Pro-independence parties have declared victory in Catalonia's regional elections, while the unionist Ciudadanos has become the largest single party in parliament.

With almost all of the votes counted, the three leading separatist parties celebrated gaining a majority in parliament.

"Article 155 is dead," said deposed Catalan leader Carles Puigdemont's Junts per Catalunya party.

Speaking from Brussels, Puidgemont - who referred to himself as the president of Catalonia - declared that the Catalan Republic has "beaten the monarchy."

He also warned that Europe should "take note" of the result, and that "any solution not taking the people into account won't work."

Elecciones en Cataluña

The separatist politician, who is living in self-imposed exile in Belgium, said he will hold a press conference on Friday (December 22) about the results.

Marta Rovira of Esquerra Republicana de Catalunya (the Republican Left of Catalonia), said the "citizens have voted so the government in exile is able to come back."

But the pro-independence parties weren't the only ones celebrating.

Unionist Ciudadanos celebrated its victory as the largest single party in the parliament.

"It is the first time we've ever won - 1.1 million Catalans have voted for us," the party's leader, Ines Arrimadas, told a jubilant crowd.

"The majority of people in Catalonia feel Catalan, Spanish and European," she added.

In less celebratory scenes, Partit Popular leader Xaview Garcia Albiol said Catalonia "is going to lose because of this result."

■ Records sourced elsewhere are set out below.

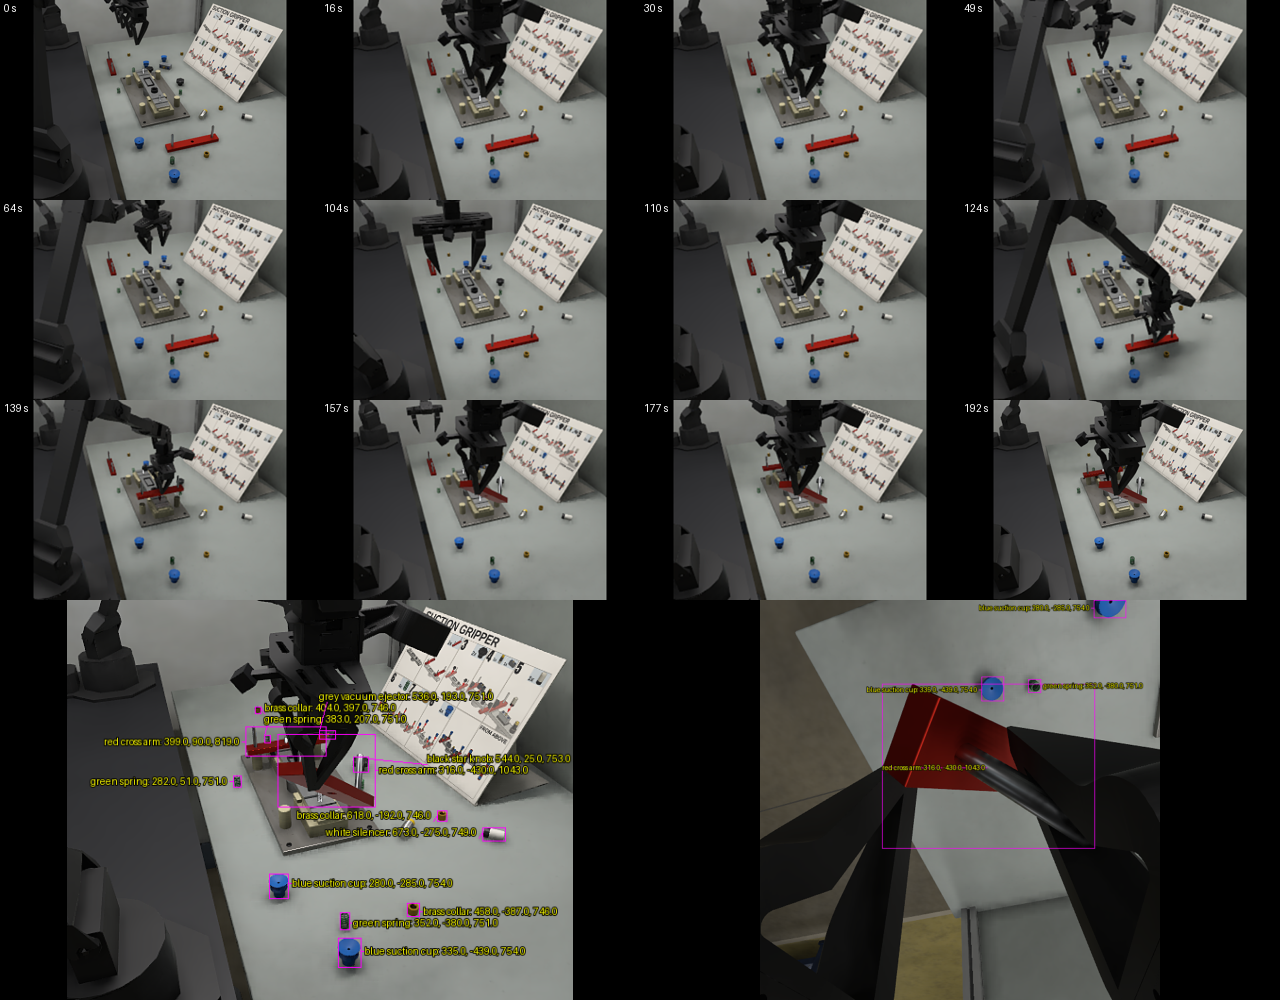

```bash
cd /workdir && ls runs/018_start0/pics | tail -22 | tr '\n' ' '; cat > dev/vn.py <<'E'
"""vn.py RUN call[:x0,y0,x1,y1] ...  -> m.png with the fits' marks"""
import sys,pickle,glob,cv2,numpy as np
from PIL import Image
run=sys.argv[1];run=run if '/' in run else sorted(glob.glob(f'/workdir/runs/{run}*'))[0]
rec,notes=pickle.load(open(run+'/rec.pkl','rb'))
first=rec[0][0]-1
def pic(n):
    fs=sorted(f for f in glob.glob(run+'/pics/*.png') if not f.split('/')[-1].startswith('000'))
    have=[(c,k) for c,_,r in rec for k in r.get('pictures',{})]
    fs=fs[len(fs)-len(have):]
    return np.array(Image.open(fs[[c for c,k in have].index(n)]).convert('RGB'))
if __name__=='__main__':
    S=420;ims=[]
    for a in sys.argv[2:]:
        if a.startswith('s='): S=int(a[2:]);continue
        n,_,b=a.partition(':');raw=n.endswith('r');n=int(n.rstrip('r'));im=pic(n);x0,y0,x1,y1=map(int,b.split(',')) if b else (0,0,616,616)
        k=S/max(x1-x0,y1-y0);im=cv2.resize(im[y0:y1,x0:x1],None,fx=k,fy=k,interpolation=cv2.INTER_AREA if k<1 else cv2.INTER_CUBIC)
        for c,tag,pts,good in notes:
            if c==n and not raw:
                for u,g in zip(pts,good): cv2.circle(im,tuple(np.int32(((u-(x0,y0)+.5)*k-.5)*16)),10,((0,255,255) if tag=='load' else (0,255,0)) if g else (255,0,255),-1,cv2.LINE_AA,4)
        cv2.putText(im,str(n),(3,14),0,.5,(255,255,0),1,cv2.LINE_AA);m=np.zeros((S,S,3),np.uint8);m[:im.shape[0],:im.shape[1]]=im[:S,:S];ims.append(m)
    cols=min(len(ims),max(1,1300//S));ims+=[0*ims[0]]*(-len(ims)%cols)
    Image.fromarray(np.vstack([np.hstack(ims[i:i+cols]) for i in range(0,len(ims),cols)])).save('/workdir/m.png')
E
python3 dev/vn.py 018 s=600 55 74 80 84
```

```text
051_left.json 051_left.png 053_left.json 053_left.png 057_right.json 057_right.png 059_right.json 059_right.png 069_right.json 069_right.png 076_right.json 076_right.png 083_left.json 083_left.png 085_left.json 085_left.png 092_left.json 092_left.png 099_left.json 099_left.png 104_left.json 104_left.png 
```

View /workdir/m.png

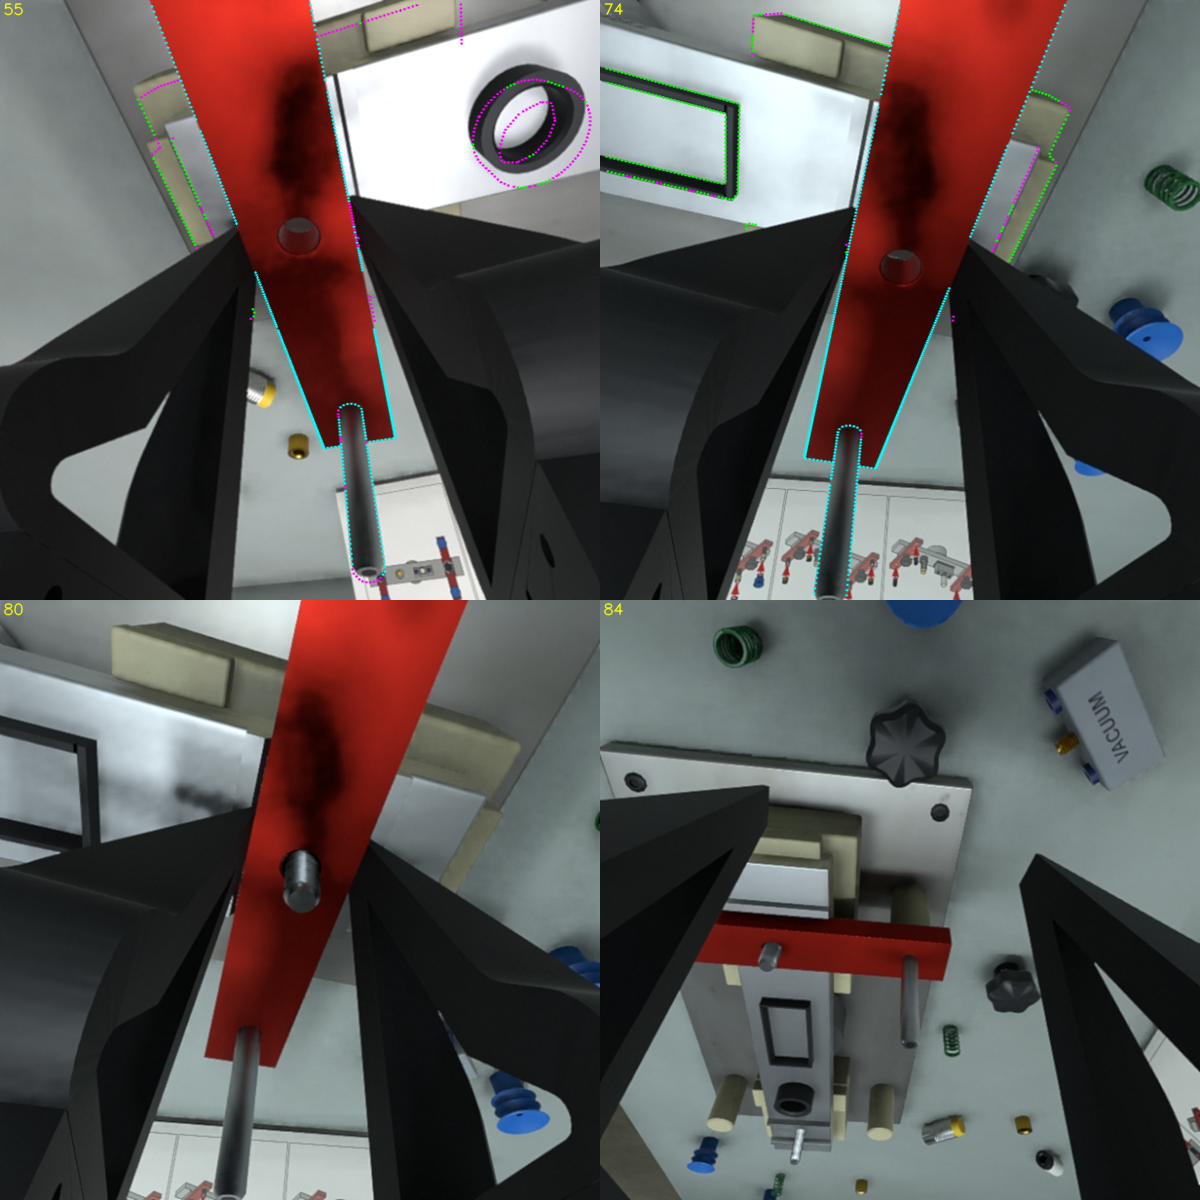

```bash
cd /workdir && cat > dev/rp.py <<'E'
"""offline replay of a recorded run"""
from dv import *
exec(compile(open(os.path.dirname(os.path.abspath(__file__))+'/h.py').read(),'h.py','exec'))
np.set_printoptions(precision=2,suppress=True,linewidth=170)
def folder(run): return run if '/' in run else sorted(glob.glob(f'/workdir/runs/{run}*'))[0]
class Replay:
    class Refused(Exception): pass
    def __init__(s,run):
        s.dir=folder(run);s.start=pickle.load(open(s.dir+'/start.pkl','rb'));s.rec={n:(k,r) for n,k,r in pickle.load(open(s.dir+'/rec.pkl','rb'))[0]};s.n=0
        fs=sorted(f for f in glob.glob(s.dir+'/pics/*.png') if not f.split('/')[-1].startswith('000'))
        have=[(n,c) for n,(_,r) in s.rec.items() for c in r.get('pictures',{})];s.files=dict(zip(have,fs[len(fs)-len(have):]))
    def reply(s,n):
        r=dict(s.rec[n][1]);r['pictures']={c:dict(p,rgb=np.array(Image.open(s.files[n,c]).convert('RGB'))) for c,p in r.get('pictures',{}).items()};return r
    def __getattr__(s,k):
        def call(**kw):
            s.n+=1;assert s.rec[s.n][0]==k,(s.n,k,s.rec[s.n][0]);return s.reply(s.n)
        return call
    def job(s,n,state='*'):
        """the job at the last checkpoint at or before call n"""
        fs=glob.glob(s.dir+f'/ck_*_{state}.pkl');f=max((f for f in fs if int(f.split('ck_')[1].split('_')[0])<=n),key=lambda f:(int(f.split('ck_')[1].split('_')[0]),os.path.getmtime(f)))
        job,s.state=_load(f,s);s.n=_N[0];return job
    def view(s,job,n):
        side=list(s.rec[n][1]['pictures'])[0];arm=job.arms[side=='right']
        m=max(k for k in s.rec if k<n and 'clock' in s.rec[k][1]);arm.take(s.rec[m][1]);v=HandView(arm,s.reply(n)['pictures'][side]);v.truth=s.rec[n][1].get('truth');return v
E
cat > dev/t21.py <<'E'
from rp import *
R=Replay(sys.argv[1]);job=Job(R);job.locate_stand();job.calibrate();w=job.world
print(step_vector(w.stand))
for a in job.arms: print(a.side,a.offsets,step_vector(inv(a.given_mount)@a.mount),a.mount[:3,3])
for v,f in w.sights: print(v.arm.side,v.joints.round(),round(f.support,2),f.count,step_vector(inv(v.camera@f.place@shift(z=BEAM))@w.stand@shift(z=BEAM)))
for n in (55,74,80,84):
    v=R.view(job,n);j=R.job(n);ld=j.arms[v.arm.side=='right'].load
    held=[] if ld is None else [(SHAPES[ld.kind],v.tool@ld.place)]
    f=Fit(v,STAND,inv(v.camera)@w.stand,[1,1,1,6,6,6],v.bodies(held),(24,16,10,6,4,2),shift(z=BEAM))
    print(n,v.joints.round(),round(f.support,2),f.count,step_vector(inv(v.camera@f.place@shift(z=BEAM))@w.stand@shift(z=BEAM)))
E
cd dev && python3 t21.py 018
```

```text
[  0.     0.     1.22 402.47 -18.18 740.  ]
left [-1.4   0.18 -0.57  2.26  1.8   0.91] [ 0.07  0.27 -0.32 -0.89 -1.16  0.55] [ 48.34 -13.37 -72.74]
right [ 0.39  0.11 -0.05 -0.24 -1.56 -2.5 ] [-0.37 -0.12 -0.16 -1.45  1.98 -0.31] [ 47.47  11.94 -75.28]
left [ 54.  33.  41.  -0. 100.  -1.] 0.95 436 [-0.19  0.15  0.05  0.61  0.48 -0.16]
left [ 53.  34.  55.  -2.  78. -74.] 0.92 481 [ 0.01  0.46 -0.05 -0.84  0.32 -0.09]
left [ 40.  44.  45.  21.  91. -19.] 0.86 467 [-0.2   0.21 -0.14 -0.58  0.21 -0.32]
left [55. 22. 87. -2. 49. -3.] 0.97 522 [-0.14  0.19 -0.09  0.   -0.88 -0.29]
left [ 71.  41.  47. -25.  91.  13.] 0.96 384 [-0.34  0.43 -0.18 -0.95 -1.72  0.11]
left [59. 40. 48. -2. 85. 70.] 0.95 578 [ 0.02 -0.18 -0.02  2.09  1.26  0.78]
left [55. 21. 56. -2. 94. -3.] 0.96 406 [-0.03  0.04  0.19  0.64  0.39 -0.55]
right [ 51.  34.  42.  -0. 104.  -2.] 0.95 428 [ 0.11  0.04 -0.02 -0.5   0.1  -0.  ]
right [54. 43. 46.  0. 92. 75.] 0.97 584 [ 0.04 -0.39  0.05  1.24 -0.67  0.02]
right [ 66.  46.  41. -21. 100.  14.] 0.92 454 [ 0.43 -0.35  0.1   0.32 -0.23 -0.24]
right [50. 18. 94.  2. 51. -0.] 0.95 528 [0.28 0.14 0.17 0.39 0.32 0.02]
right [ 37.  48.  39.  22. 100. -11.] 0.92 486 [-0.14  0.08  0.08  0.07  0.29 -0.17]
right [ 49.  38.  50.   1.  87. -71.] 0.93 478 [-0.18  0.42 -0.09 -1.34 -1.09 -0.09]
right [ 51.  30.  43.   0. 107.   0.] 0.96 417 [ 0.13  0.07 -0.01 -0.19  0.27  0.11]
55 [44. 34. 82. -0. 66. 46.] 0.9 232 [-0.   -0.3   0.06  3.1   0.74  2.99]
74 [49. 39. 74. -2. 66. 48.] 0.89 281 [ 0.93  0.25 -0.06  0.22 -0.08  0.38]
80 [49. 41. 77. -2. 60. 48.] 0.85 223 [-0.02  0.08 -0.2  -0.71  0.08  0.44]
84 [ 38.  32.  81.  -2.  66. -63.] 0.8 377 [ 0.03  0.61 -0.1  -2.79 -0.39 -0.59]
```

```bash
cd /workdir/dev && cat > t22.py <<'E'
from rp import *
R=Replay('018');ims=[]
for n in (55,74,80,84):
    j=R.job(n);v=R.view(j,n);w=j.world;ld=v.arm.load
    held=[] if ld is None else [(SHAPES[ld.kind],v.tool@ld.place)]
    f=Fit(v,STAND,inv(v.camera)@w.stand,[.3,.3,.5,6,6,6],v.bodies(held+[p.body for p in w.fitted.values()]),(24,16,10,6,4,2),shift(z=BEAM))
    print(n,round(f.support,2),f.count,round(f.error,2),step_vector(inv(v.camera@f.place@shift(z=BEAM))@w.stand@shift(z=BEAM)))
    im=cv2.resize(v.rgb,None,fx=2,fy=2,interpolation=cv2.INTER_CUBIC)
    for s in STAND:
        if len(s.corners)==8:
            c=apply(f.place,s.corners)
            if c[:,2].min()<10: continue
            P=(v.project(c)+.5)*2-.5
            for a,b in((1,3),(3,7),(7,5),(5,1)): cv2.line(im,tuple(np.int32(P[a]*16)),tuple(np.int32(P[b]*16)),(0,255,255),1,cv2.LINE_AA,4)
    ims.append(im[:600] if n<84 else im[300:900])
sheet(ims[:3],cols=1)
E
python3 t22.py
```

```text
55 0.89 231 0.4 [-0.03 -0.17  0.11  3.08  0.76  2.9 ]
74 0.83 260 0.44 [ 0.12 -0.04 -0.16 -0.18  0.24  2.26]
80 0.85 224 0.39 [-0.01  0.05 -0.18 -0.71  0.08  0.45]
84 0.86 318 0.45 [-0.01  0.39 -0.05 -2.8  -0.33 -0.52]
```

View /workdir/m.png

The results came after a closely-watched regional election that pitted pro-independence parties against those who want Catalonia to remain a semi-autonomous region of Spain.

The vote was called by Spanish Prime Minister Mariano Rajoy in late October, when Spain's central government took control of Catalonia and sacked its government.

The move followed an independence referendum, which was deemed illegal by Madrid, and a subsequent unilateral declaration of independence.

Turnout for the vote reached a record 81 percent, marking a major increase from the 74 percent recorded in the 2015 election.